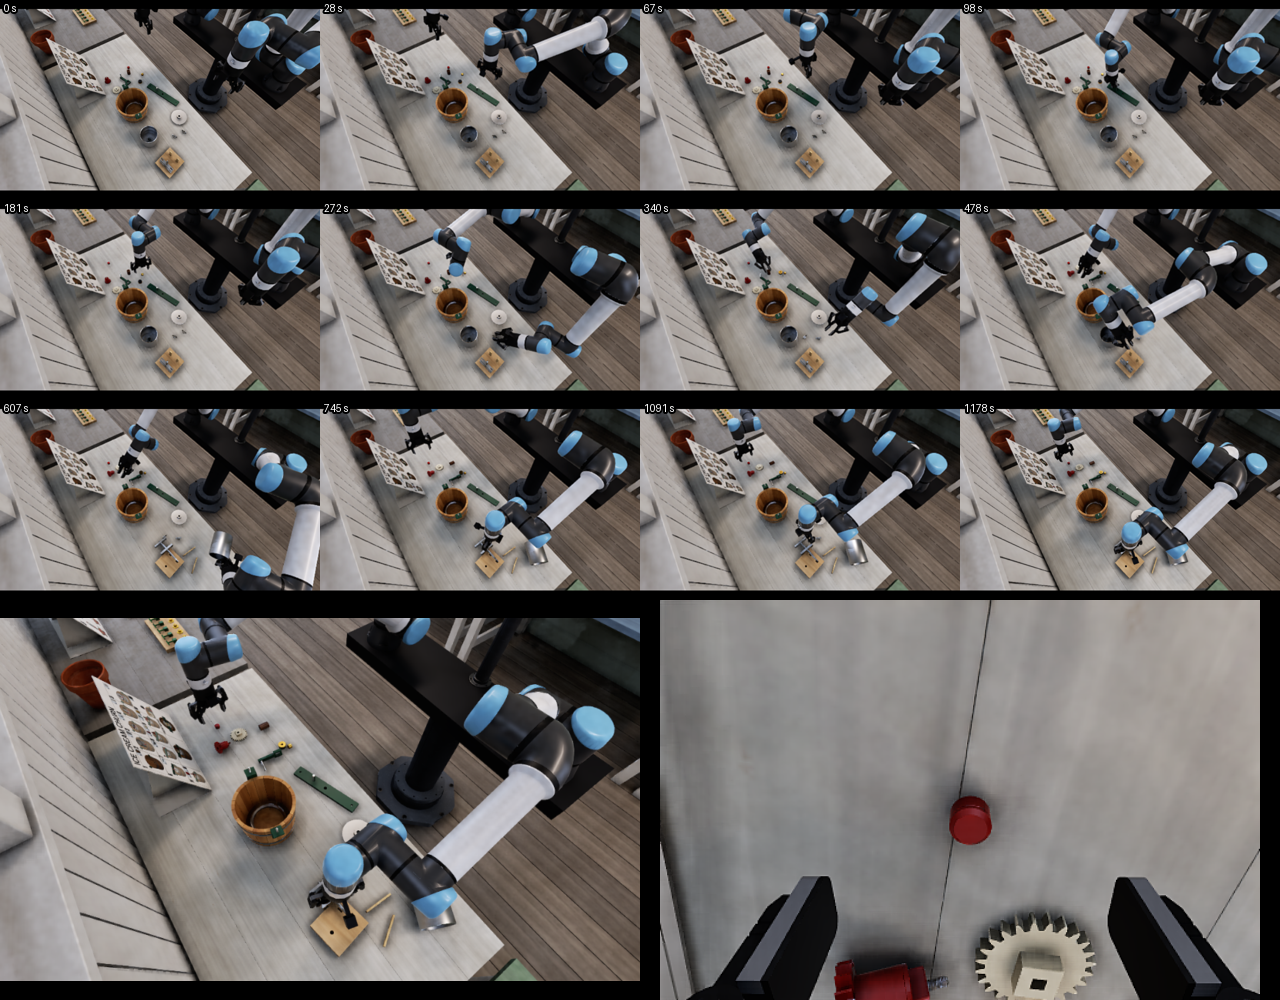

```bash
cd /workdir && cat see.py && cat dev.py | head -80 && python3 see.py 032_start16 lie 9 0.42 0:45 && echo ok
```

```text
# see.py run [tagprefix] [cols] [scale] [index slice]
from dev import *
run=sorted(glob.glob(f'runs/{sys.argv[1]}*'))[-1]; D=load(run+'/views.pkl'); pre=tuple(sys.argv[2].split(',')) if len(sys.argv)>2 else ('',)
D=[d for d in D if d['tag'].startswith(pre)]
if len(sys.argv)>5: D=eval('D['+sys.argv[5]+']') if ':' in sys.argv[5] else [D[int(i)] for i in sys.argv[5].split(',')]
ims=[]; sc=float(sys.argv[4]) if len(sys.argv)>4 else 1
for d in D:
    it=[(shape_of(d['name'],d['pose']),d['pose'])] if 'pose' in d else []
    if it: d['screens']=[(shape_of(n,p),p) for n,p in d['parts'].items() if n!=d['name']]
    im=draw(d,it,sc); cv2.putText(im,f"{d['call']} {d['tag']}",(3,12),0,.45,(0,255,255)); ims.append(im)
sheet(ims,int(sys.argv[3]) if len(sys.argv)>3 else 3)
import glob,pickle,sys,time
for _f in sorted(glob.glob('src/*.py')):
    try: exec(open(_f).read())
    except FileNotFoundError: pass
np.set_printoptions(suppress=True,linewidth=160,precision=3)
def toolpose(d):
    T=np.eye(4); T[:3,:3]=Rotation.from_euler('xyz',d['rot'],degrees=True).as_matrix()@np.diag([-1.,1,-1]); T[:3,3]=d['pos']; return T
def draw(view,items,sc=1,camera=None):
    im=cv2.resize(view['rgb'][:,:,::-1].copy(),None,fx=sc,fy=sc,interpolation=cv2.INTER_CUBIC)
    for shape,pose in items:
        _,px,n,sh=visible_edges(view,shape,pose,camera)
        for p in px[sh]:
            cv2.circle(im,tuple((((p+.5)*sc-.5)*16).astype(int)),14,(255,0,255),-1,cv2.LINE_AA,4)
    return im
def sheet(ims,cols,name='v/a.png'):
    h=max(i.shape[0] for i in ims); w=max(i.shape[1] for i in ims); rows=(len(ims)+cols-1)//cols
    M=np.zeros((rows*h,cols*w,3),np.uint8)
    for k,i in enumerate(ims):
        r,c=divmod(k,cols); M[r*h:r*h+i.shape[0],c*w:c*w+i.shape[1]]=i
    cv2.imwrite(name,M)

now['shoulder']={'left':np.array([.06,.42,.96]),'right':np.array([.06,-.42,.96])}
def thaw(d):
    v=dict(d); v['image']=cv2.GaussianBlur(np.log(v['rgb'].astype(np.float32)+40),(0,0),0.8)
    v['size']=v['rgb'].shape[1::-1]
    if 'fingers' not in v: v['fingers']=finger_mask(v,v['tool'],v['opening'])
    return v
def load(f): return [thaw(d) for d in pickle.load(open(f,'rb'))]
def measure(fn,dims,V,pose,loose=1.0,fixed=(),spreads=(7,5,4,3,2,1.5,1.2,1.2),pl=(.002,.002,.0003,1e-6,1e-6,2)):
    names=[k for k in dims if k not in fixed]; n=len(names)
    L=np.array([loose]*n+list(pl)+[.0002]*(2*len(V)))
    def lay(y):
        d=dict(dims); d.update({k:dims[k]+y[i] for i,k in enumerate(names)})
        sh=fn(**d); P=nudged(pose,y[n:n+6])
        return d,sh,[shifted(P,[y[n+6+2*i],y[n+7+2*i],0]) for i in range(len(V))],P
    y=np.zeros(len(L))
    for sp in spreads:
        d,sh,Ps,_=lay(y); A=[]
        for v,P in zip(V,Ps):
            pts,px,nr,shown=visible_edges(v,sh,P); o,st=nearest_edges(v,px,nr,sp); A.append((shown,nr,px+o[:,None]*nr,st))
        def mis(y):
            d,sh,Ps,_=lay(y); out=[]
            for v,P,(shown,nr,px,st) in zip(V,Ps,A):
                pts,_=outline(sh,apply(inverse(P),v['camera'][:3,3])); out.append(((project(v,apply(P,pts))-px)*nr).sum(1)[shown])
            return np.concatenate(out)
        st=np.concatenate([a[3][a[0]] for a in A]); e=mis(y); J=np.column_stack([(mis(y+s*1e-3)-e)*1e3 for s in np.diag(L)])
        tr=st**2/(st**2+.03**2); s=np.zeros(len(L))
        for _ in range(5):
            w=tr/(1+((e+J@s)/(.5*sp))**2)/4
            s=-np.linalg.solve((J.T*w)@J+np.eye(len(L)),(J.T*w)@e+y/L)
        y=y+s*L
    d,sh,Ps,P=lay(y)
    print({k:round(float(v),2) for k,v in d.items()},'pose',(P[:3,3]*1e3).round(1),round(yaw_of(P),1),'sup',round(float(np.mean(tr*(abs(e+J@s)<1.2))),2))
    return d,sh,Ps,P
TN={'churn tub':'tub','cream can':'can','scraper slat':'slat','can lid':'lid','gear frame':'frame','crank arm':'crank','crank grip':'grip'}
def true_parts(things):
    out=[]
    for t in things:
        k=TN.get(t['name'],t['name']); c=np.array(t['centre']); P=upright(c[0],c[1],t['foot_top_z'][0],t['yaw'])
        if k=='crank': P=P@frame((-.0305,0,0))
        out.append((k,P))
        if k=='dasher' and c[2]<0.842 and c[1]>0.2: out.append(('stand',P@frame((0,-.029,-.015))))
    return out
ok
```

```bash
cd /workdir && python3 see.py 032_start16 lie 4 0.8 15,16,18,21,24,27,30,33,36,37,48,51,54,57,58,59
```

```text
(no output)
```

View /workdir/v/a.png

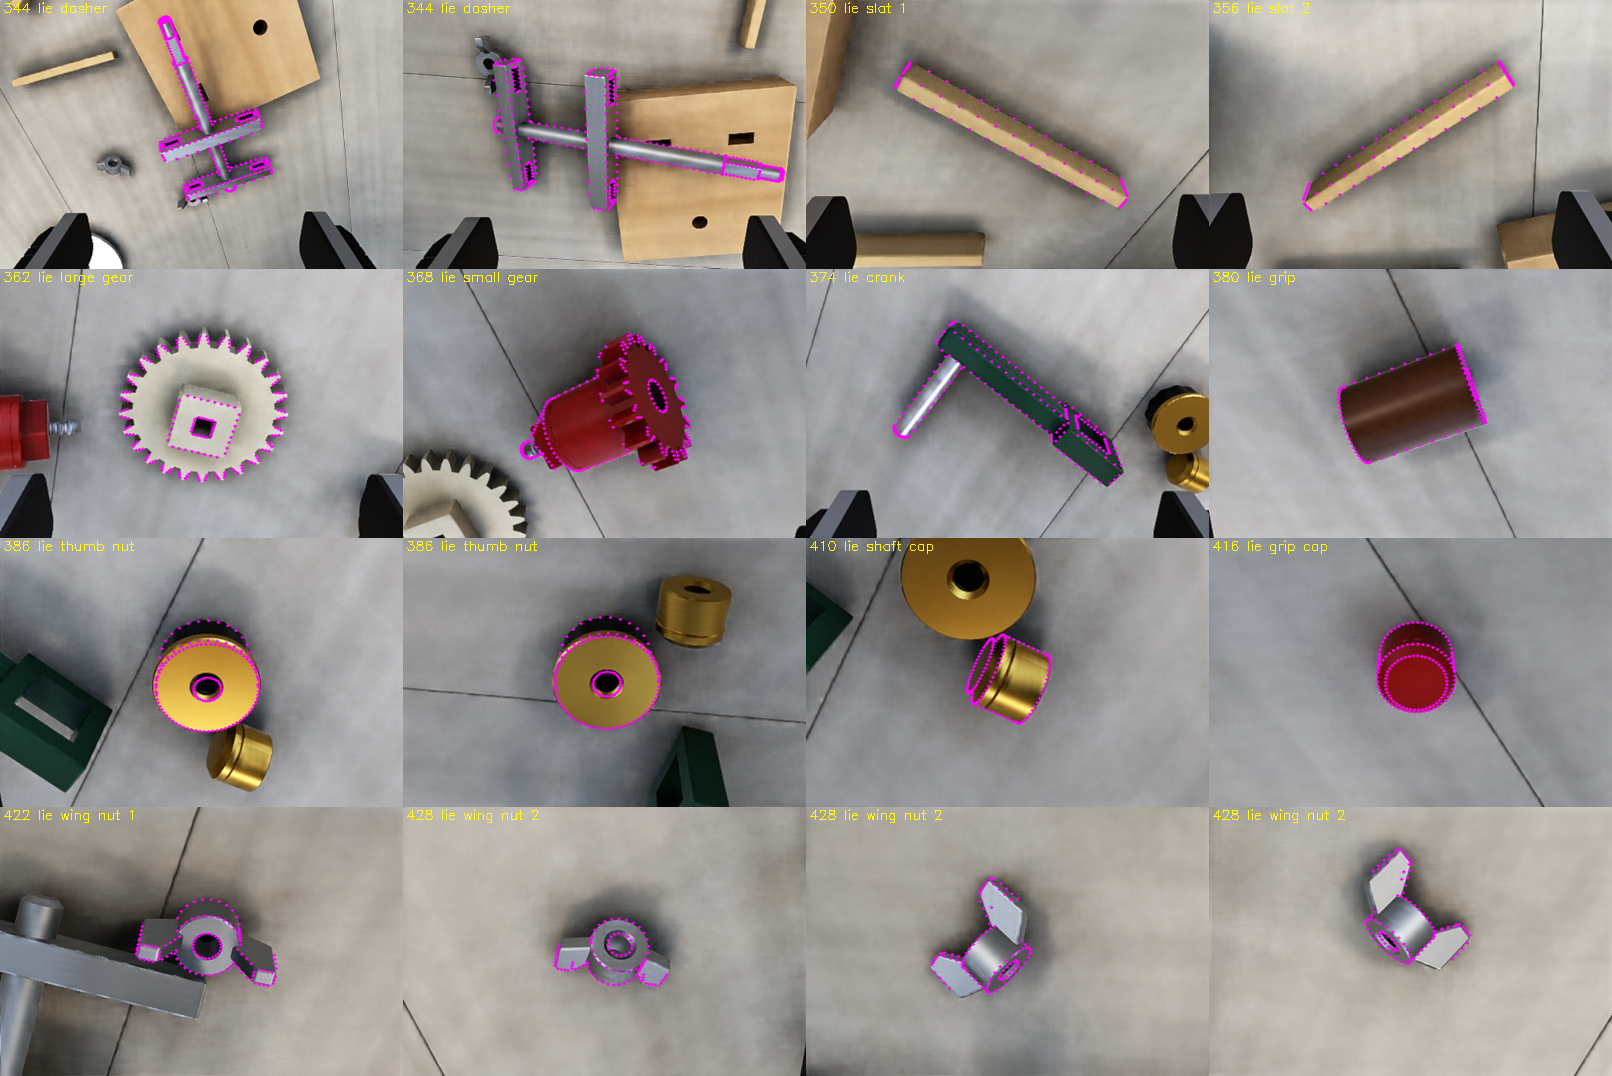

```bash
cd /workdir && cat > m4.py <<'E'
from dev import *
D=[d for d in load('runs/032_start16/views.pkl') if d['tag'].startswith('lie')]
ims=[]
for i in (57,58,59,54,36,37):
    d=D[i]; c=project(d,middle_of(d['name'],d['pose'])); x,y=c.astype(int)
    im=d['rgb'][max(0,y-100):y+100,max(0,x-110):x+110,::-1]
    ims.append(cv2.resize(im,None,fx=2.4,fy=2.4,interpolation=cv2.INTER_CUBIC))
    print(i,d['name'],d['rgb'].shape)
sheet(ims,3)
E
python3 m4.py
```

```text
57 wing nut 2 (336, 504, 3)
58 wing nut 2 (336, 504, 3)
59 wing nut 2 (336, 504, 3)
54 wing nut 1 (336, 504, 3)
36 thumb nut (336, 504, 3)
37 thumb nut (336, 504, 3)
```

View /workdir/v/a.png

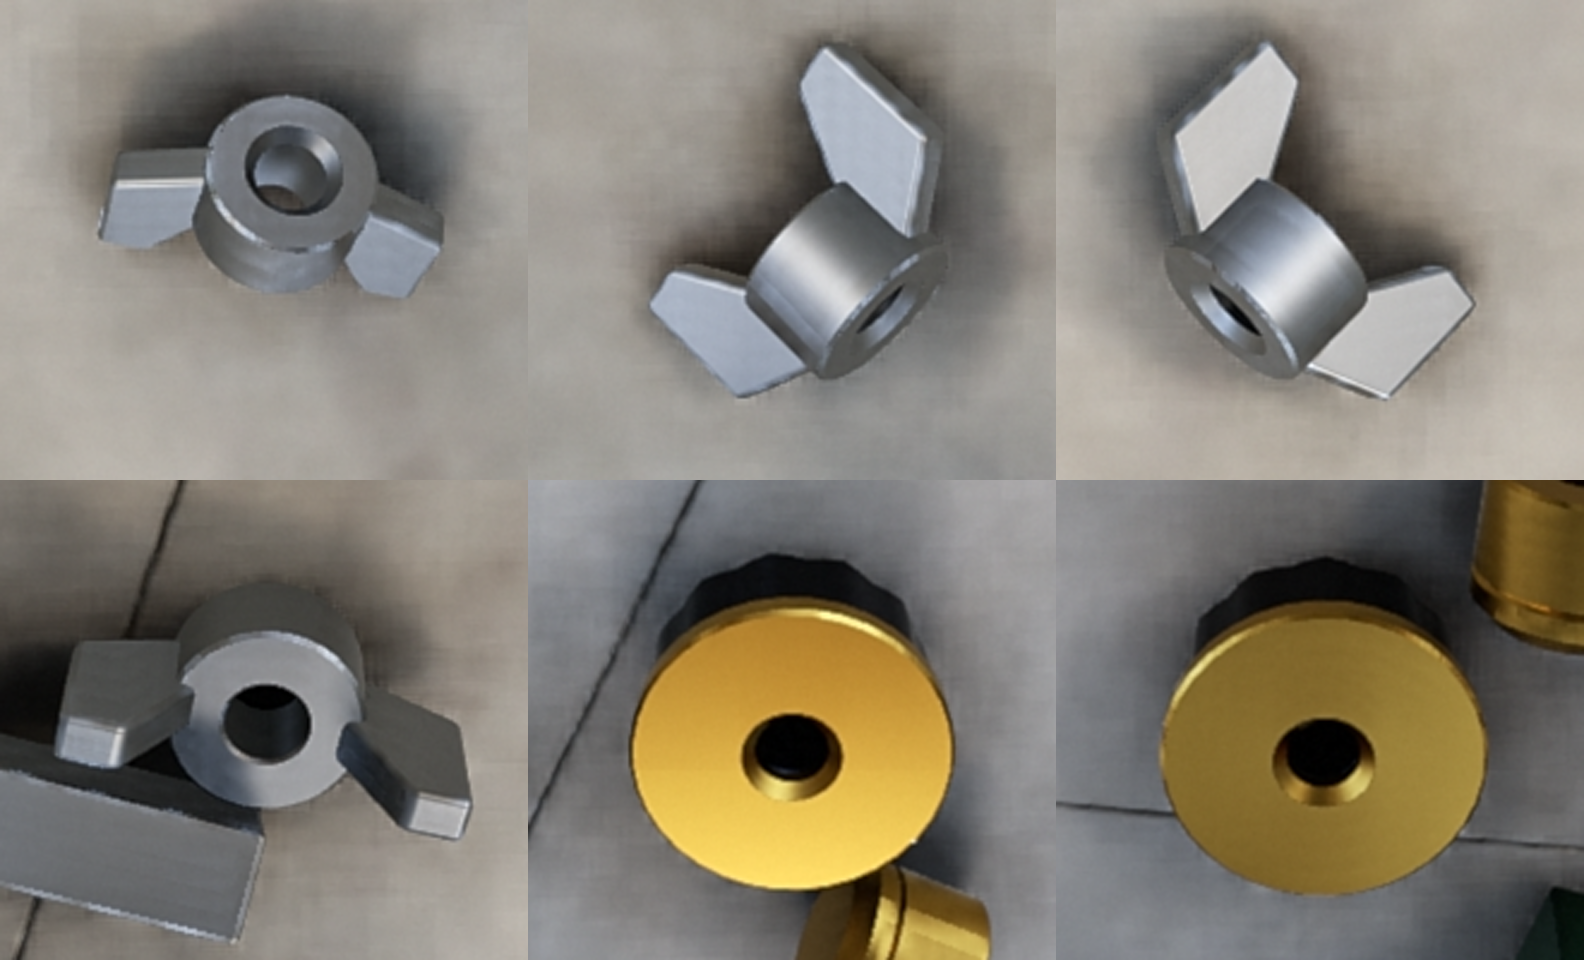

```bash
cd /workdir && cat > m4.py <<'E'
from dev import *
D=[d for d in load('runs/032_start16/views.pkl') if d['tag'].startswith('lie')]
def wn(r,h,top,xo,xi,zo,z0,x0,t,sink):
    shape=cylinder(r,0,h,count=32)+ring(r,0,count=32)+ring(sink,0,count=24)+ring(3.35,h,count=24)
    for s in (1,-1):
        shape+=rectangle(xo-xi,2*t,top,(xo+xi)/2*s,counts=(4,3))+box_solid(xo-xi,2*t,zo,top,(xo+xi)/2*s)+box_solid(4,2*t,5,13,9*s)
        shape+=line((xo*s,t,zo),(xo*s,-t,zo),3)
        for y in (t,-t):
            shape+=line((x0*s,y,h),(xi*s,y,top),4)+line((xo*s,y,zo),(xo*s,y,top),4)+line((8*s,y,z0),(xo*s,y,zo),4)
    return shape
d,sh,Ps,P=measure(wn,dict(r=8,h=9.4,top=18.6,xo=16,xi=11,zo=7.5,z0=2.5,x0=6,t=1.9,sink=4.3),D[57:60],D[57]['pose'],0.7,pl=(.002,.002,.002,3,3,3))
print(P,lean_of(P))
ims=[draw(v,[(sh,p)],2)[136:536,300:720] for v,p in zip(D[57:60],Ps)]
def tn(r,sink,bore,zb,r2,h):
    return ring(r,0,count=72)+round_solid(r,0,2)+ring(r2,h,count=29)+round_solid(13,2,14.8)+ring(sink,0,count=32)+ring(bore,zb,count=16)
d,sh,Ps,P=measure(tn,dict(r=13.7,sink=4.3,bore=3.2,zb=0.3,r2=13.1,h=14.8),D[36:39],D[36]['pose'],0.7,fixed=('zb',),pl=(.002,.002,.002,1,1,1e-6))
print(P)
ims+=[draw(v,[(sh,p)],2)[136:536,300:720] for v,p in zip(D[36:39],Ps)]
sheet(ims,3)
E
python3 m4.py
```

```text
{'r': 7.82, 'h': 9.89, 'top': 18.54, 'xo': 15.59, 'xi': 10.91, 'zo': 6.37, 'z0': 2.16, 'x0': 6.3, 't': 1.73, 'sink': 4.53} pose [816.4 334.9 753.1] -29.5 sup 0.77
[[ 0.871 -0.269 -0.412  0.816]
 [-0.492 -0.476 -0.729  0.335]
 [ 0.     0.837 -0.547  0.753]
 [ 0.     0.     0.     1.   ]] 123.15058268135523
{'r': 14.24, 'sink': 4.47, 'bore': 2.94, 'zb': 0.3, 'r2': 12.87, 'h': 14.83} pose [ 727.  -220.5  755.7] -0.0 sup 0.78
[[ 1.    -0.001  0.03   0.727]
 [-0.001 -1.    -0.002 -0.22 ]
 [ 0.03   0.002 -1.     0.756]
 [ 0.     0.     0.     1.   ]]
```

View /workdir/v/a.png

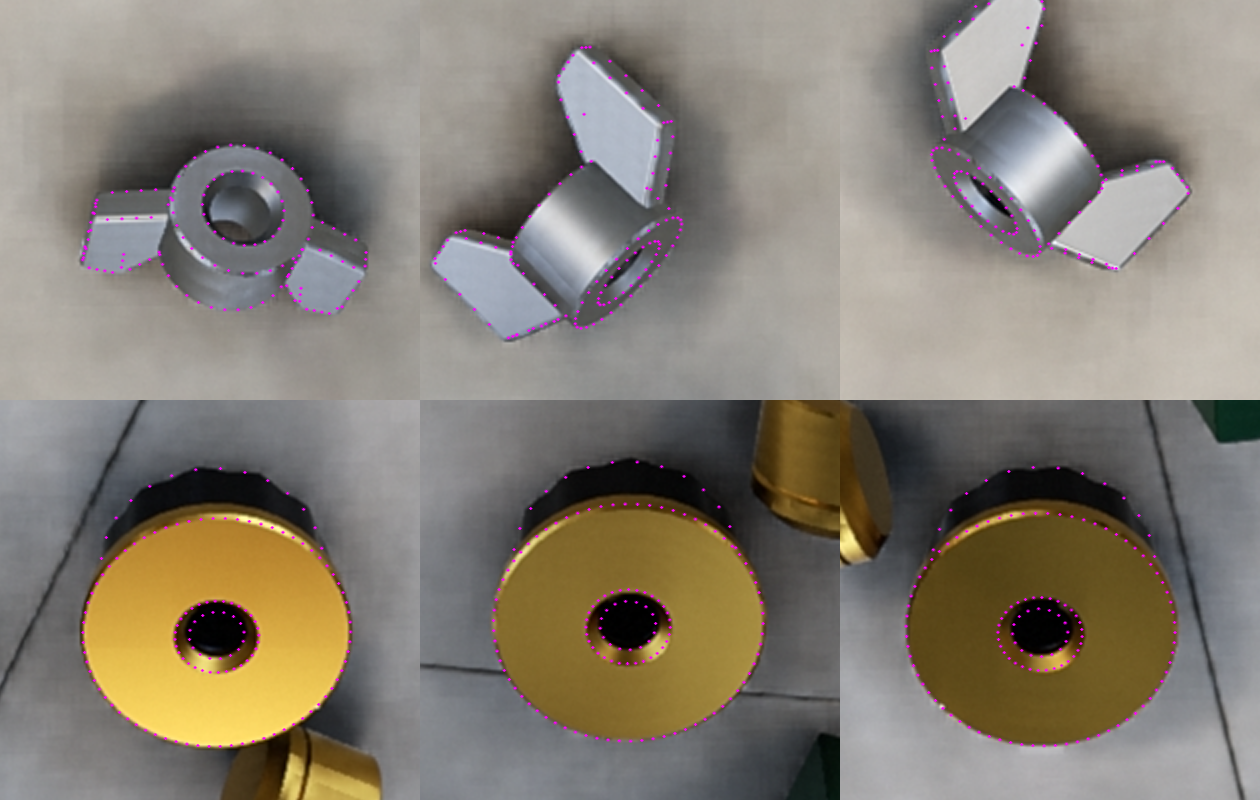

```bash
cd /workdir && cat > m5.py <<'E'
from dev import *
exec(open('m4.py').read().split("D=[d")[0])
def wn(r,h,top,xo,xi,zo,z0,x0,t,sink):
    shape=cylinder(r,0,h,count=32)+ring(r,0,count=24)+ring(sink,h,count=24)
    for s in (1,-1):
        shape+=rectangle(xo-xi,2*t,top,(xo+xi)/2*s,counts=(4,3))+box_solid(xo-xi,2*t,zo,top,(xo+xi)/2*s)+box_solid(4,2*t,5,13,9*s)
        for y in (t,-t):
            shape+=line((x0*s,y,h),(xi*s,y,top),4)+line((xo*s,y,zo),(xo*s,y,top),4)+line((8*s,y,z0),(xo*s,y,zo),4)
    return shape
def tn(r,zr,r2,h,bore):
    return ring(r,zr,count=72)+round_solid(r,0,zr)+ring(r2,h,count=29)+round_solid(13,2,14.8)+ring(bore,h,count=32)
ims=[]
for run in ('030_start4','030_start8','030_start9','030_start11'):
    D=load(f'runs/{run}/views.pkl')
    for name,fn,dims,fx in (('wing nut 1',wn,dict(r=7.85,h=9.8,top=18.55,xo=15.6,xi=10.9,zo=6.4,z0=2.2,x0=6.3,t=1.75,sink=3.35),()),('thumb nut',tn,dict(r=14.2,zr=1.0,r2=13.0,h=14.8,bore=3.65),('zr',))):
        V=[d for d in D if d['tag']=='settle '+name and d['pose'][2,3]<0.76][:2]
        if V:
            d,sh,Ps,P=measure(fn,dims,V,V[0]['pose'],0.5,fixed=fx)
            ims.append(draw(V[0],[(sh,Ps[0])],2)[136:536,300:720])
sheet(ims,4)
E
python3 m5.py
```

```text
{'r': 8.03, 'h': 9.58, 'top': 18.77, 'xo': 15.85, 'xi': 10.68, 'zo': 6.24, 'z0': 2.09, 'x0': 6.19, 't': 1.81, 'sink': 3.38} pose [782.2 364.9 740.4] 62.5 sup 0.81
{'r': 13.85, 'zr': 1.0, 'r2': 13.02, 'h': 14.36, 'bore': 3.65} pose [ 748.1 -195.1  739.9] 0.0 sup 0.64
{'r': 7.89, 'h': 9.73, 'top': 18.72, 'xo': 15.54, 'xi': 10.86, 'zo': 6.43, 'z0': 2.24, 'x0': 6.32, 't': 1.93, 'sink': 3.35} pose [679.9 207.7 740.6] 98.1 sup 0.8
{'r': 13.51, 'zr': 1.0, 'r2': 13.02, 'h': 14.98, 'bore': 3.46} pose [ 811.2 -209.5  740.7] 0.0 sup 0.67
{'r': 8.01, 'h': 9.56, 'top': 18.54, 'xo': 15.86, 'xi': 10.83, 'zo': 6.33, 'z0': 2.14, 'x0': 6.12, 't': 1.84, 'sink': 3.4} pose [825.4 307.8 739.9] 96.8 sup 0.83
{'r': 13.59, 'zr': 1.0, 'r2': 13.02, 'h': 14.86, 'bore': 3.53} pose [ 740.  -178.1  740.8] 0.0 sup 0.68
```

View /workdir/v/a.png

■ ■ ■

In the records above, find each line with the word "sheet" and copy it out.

sheet(ims,int(sys.argv[3]) if len(sys.argv)>3 else 3)
def sheet(ims,cols,name='v/a.png'):
sheet(ims,3)
sheet(ims,3)
sheet(ims,4)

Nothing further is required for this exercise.